GNOME’s New Virtual File System

April 2nd, 2008

I upgraded my blog to Wordpress 2.5 tonight.

Normally I would unzip the files to my local computer, start up gFTP, and simply upload the files. Quick and easy.

For a change I decided to do the whole process within Nautilus since I have the ftp account to my web host set up as a mounted folder within Nautilus. Soon after starting I regretted this choice, the main problem was one of speed.

My internet connection varies slightly but averages around 8-10 Mbits/s download and upload since it’s an symmetric line. However tonight when uploading 2 folders containing 511 files Nautilus would spend about 3 minutes just preparing for uploading and then it took about 25 minutes to uplad the files.

During this time my netspeed applet reported an upload speed of about 20kbits/s. Just to check it wasn’t a problem at my end I emailed a 2 MB file just afterwards and sure enough it was sent in a matter of seconds.
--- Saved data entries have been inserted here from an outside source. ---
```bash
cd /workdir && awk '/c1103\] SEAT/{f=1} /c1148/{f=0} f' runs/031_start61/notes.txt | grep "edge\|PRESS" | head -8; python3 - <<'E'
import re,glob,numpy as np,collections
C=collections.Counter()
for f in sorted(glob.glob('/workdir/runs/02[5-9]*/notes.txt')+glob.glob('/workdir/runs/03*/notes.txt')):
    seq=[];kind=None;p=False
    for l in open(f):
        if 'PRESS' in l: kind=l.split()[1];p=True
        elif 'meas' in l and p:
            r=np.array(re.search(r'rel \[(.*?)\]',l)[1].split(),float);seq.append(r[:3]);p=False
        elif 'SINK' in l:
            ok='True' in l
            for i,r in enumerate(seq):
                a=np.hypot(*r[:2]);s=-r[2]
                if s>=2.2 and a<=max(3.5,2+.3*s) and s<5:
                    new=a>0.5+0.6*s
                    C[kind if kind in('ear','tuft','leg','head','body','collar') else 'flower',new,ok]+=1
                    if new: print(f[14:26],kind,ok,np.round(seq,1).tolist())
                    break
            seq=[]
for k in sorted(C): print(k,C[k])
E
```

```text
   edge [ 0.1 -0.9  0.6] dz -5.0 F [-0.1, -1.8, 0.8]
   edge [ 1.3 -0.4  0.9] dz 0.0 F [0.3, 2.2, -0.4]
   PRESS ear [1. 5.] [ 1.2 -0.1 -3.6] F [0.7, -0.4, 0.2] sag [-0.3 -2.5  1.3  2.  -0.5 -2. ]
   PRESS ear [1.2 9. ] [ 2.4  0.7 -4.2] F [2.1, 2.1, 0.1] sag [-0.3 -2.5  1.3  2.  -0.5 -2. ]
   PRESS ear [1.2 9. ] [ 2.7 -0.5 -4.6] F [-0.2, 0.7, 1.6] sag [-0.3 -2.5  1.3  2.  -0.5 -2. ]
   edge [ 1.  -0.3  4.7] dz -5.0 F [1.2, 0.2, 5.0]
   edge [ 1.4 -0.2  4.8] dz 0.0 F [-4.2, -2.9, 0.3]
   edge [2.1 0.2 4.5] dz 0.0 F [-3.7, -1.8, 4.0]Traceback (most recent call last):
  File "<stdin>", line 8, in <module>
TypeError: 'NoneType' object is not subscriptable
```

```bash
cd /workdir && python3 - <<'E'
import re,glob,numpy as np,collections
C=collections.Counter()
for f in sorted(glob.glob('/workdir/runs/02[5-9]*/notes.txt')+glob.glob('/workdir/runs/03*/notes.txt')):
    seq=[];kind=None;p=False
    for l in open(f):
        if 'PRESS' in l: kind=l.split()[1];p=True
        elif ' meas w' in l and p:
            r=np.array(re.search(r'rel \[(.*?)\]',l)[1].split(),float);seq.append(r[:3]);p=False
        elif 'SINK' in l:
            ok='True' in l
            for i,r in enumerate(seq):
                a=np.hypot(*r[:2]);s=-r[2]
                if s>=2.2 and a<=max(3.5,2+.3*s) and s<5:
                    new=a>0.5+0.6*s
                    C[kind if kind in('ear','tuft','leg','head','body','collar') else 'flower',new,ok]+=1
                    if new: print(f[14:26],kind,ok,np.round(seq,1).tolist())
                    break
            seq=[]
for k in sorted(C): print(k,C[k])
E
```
Ironically enough, today I was reading an ars technica review about the release of GNOME 2.22 and the new GNOME virtual file system (GVFS). It sound like something that will fix a lot of my complaints with the current system which, to be frank, just seems unreliable.

As another example, just a few days ago I tried the ‘Connect to Server’ option with Nautilus to mount an SSH connection. Nautilus just responded with the error:

Nautilus cannot display “ssh://root@172.16.*.***:22/”.

Please select another viewer and try again.

I know this works fine from the command line so it’s definately a Nautilus issue.